= Uncovered (short story collection) =

Short story collection by Paul Jennings

First edition (publ Puffin Books)

Uncovered is the eighth in a series of collections of short stories by Australian author Paul Jennings. It was first released in 1995.

==The stories==

===For Ever===
A deliberately humorless melancholic drama about a terminally-ill boy called Tim who wants nothing more than to see snow. His non-verbal brother, Richard, is obsessed with toilet paper and honey and says nothing but "Aargh". Could this obsession be linked to his brother's desire?

===Too Many Rabbits===
A boy called Philip, whose parents own a bookshop, buys a rabbit from a girl who owns a junk shop. When the rabbit has babies, he keeps them hidden in a secret room but the breeding starts to get out of control. Caring for and hiding hundreds of rabbits soon becomes an impossible task. Was adapted as an episode of Driven Crazy.

===A Mouthful===
A girl has a father who loves playing practical jokes on her friends whenever they come for a sleepover. One night, however, he ends up becoming the victim of his own joke.

===Listen Ear===
When a boy called Brad looks at and accidentally hides his father's compass and then lies about it, he is forced to stay home and be babysat while the rest of his family goes to the movies.
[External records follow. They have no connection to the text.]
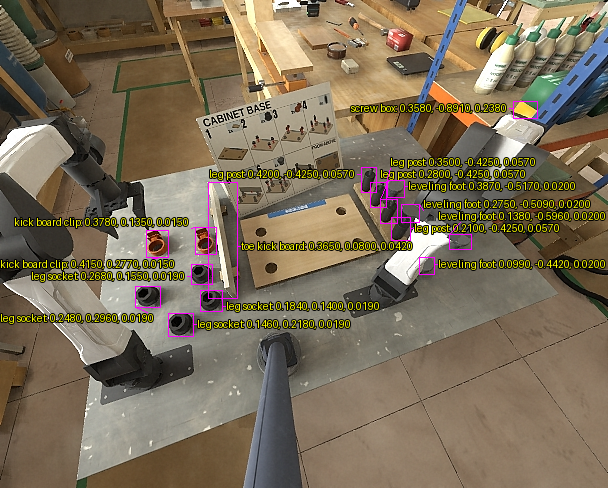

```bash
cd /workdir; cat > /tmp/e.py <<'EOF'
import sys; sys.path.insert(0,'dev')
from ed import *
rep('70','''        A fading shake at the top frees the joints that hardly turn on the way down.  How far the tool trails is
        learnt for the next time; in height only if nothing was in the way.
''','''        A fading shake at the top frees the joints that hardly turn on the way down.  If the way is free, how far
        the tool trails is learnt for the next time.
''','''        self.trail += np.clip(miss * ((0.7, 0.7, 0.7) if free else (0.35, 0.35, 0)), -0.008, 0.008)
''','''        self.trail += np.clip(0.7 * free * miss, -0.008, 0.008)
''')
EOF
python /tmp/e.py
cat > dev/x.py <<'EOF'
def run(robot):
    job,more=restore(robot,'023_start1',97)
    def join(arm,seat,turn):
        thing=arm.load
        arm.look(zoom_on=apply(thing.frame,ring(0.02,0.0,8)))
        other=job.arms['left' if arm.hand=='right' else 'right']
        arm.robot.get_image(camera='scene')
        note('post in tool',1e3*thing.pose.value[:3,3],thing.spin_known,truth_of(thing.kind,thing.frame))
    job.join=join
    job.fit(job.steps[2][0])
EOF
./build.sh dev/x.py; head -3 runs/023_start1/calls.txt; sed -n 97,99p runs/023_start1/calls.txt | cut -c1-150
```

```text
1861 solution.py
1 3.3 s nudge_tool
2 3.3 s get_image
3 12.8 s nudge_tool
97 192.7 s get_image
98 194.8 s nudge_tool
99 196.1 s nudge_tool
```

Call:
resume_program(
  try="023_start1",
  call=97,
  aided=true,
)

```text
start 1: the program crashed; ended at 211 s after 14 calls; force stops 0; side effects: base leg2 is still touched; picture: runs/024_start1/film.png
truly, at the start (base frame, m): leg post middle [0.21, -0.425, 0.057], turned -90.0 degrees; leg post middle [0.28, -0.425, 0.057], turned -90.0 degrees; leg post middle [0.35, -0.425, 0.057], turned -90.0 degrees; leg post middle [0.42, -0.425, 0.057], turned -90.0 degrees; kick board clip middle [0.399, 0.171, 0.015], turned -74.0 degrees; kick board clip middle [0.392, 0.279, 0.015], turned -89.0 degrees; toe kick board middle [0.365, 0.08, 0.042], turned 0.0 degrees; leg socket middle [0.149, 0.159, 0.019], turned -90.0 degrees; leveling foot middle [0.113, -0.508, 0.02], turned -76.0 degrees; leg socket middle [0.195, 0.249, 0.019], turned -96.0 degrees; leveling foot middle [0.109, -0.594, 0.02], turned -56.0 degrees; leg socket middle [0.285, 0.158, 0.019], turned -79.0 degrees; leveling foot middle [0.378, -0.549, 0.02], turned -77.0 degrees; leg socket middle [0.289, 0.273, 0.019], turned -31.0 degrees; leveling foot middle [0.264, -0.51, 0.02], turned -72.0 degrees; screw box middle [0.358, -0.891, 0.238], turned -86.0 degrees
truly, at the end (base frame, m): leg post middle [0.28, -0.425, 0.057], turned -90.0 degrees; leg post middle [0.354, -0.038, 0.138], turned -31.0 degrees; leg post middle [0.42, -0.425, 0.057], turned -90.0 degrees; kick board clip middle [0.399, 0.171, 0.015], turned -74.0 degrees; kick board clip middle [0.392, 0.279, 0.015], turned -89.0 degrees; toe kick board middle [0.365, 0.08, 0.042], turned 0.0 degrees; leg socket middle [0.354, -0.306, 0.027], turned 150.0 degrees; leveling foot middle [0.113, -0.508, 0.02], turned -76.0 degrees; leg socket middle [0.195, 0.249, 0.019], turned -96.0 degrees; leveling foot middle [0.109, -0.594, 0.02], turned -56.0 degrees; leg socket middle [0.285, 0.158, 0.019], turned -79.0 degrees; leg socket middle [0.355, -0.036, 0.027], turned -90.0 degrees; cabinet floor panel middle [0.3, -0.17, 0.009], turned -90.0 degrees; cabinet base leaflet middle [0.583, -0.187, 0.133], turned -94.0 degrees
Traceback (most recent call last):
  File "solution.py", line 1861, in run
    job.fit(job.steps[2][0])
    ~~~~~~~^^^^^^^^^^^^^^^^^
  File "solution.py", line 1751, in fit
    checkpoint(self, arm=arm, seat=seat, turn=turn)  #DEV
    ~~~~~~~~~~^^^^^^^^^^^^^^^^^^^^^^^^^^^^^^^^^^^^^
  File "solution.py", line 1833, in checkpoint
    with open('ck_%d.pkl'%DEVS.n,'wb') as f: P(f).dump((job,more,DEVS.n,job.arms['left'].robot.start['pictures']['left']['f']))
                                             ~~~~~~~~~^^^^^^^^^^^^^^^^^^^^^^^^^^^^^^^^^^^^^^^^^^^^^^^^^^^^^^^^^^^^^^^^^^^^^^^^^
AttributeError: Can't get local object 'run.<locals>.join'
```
The babysitter doesn't come because her car breaks down, there is a power outage, and Brad ends up being chased by his own reflection. He then tells the reflection that he'll never lie again, and the reflection disappears. Eventually, the family comes home to check if Brad is okay. He tells them his story about the reflection but they don't believe him. They find the compass under his father's desk; the rats actually stole it. Brad then asks if his family believes it but they are suddenly unable to speak. Was adapted as an episode of Driven Crazy.

===Picked Bones===
A boy called Terry receives a box from his late uncle. It bears a warning that it must be kept away from his cat – but not because the cat will damage the contents.

===Just Like Me===
A 21-year-old man called Ben visits the site of his primary school, which had since been demolished for a shopping centre. When he was 12, he buried a time capsule containing a letter to his girlfriend here. He hopes that someone will uncover that time capsule, as it was supposed to be uncovered nine years from its burial.

===Ringing Wet===
A girl called Misty who wets the bed enjoys spying on her neighbour who she believes has buried his wife. When her divorced mother takes her and her brother to an amusement park, they are forced to go home early due to a prank played by her brother. Their father makes a bet that when one of them talks, the other gets 50 dollars.

===Backward Step===
A 14-year-old boy called John has the ability to travel through time. He decides to travel to just before his mother was killed and stop her from going on the walk that kills her.

===Pubic Hare===
A boy called Peter is the first in his class to grow pubic hair and feels embarrassed about it, so he gains from an old man the ability to move objects with his mind.